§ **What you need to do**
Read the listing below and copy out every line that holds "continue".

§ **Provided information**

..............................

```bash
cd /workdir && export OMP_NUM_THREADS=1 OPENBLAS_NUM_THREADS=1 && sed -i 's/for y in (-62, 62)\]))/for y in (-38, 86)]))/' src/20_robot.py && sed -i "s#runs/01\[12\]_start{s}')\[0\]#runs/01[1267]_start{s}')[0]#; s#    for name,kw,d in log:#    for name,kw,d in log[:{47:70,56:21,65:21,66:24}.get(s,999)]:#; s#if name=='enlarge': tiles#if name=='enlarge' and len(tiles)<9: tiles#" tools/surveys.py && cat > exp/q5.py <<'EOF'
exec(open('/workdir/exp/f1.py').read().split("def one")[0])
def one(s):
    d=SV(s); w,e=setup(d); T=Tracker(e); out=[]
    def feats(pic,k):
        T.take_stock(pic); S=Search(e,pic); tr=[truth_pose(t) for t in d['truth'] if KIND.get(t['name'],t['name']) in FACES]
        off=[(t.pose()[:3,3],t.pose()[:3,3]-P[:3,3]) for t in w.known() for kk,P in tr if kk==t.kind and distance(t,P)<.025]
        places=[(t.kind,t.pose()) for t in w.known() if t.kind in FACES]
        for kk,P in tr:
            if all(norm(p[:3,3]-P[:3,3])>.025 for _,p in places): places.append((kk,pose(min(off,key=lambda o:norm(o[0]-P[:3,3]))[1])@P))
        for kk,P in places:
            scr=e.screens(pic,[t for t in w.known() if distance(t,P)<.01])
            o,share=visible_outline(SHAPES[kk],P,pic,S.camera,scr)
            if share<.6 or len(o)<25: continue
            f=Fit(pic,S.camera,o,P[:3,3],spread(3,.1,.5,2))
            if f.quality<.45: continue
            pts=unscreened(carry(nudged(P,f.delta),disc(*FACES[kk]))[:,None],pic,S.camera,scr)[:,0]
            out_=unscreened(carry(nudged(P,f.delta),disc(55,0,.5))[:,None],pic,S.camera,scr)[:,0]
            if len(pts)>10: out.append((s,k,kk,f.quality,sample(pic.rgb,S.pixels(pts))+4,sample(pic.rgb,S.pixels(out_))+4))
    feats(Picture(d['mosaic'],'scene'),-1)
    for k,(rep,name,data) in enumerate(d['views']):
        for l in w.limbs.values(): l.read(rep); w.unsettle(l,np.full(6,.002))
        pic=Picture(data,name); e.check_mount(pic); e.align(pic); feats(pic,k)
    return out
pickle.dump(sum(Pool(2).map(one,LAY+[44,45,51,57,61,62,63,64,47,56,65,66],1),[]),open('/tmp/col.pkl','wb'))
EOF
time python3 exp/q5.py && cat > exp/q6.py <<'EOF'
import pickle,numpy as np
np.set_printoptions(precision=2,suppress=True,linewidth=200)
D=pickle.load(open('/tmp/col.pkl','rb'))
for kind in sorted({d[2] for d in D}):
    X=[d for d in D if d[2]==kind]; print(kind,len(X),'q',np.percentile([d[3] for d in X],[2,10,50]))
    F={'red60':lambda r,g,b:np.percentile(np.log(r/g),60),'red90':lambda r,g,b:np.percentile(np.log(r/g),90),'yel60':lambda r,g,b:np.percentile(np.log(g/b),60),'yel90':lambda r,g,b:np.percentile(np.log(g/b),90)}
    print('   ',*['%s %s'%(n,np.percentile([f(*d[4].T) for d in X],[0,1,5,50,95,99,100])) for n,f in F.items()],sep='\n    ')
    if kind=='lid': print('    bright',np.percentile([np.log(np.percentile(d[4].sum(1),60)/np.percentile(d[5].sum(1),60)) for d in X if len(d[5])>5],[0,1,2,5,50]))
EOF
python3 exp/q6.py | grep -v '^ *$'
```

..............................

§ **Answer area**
            if share<.6 or len(o)<25: continue
            if f.quality<.45: continue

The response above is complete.